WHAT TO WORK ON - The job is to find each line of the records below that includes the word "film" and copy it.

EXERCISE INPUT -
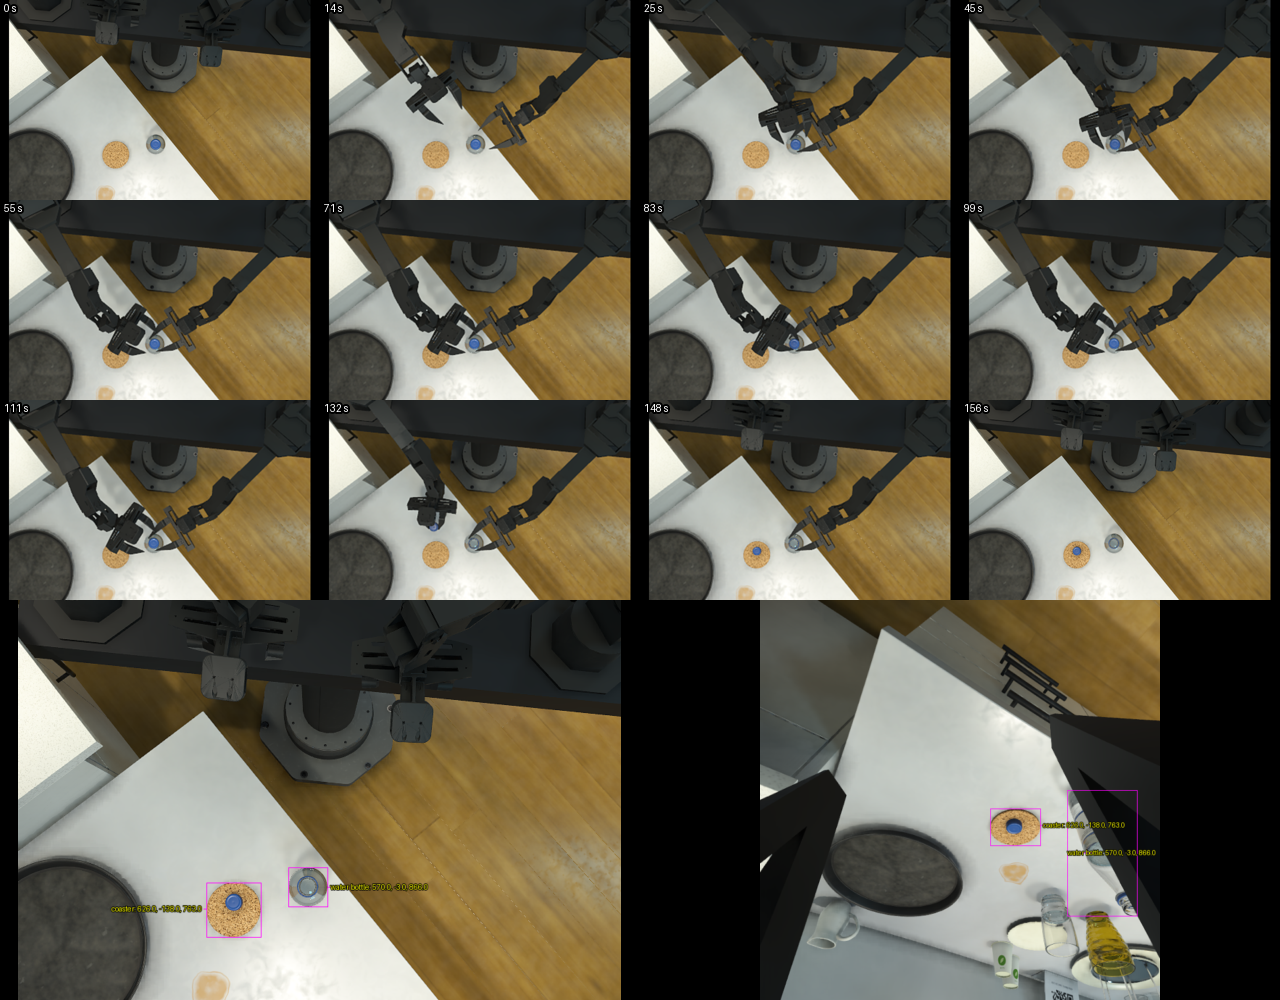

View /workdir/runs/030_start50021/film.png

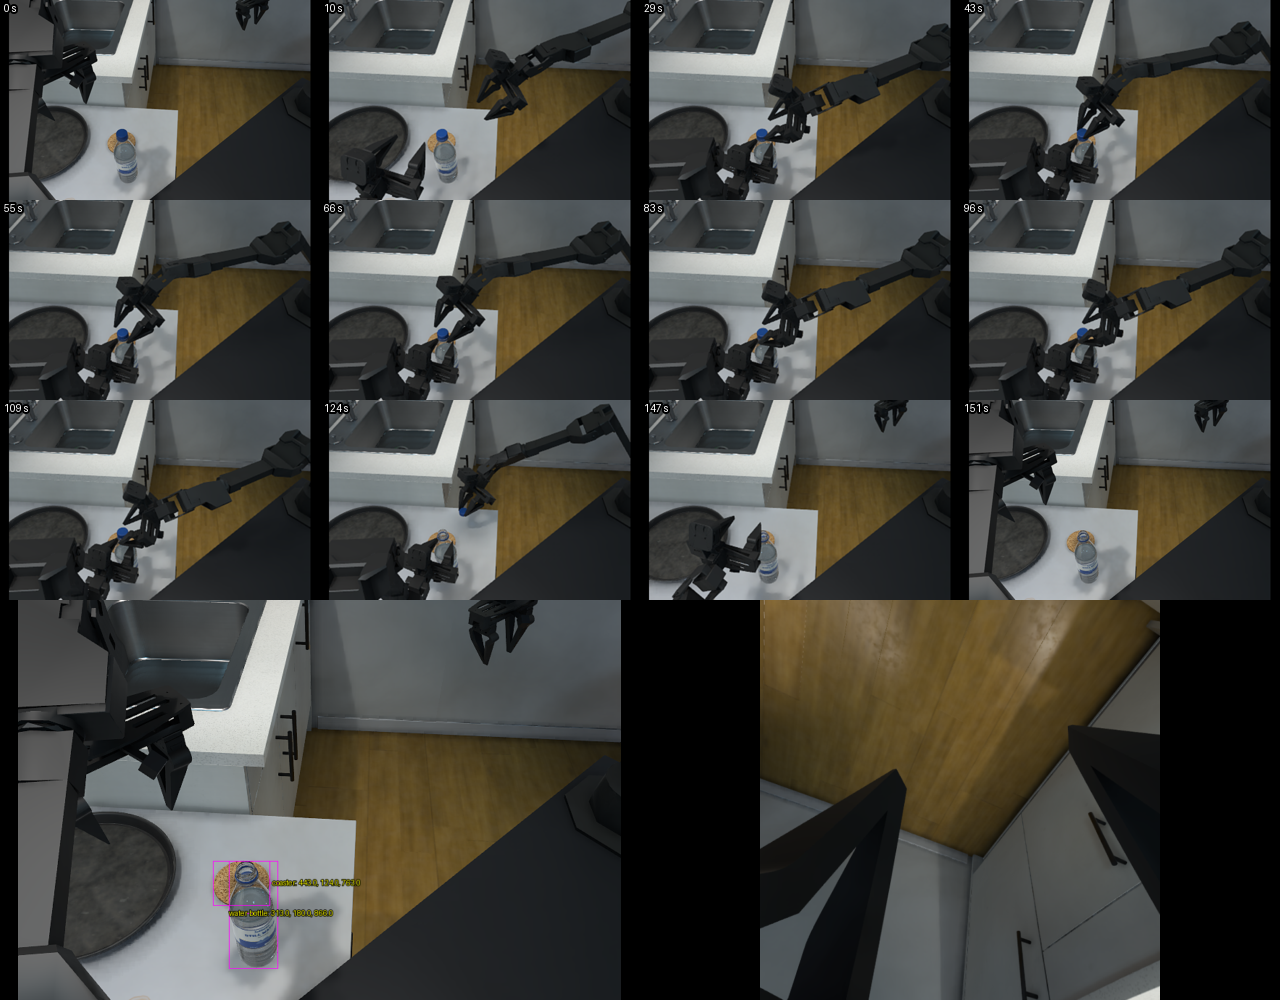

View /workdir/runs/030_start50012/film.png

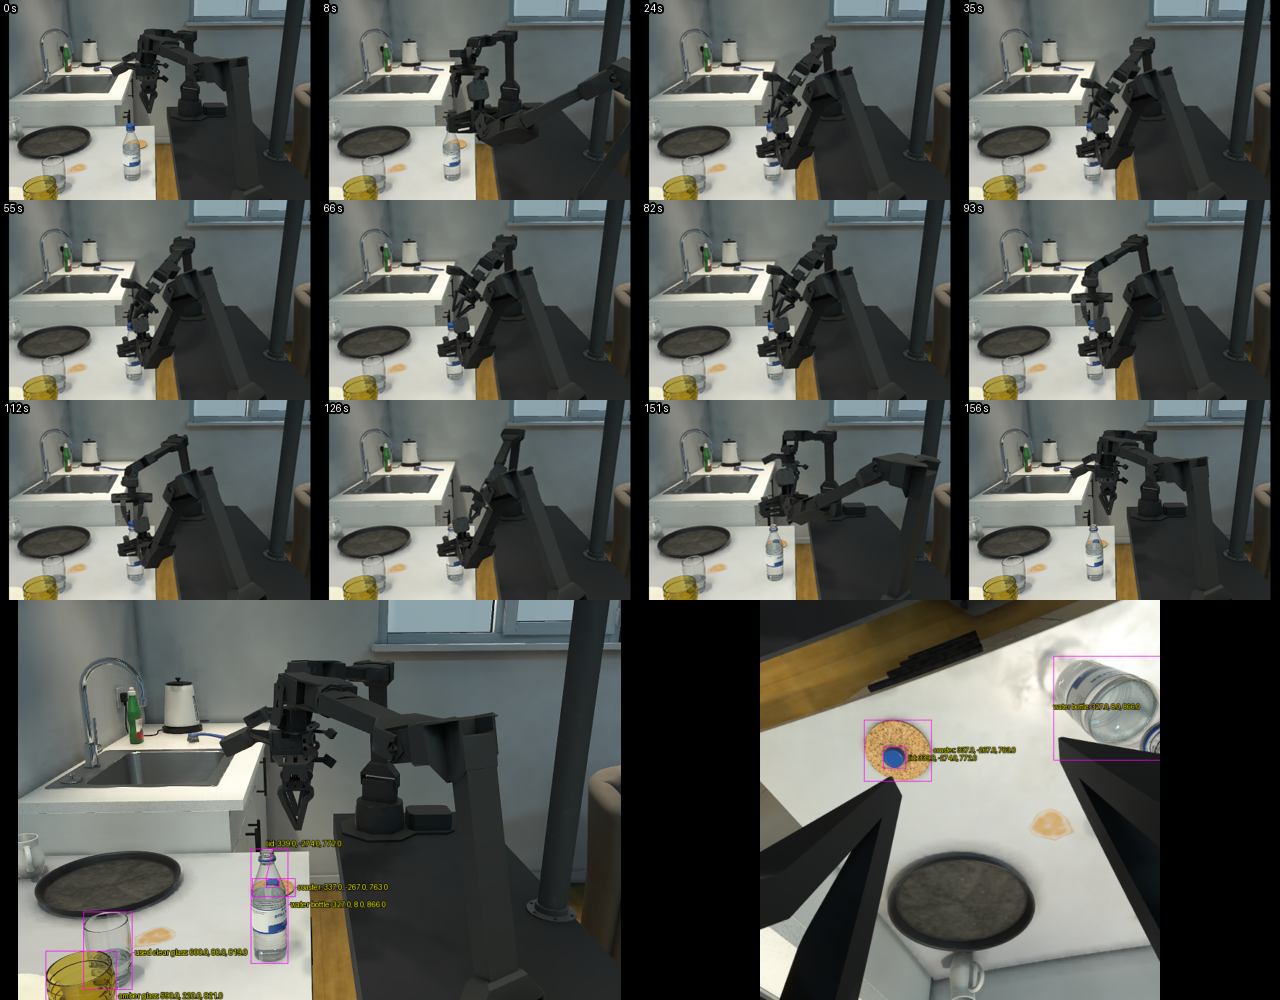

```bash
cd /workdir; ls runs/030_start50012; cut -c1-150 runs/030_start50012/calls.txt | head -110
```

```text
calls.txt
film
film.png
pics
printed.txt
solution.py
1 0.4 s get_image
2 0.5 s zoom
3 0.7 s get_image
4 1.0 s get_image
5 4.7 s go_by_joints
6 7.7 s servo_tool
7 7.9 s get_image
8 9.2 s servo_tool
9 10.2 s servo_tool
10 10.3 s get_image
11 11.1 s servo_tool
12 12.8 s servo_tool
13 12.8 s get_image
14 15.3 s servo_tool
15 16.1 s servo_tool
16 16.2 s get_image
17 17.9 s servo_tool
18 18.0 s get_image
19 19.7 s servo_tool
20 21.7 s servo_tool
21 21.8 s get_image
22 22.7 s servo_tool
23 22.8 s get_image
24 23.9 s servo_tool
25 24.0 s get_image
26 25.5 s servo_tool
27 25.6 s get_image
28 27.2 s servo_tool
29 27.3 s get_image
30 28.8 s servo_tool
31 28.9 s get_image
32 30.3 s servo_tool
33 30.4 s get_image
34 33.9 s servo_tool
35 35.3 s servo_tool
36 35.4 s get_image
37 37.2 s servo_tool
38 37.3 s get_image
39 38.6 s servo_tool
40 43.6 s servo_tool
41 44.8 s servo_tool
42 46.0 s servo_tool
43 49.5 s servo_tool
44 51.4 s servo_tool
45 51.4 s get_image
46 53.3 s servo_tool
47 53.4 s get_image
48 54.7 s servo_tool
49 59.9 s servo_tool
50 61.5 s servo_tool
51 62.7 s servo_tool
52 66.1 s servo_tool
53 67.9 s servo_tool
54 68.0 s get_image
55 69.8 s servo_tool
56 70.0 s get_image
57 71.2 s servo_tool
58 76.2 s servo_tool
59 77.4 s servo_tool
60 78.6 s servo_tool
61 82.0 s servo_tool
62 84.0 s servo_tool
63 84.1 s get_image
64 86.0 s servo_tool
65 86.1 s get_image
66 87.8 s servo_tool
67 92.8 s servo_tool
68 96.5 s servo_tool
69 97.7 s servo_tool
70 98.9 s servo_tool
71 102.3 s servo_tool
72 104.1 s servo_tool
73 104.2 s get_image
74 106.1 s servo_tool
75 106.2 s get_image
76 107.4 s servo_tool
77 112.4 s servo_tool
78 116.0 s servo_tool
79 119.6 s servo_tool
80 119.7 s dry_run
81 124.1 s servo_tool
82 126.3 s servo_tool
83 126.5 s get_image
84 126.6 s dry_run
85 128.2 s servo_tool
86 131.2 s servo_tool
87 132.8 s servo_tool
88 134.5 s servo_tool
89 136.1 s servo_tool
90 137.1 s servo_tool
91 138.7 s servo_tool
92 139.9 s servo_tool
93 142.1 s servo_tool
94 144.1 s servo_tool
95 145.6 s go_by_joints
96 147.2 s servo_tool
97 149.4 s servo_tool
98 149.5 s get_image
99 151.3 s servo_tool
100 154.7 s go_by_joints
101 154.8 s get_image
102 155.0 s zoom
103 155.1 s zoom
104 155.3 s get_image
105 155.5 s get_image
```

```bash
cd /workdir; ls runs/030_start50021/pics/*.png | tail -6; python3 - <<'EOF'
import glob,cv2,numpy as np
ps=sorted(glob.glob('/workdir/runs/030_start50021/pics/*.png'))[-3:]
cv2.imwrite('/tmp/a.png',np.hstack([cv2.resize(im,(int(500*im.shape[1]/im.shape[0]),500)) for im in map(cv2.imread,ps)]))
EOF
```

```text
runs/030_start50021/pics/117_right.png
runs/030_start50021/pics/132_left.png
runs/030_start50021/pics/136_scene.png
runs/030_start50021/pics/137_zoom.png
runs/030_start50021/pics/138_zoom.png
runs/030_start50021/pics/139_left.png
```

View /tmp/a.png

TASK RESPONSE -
View /workdir/runs/030_start50021/film.png
View /workdir/runs/030_start50012/film.png
film
film.png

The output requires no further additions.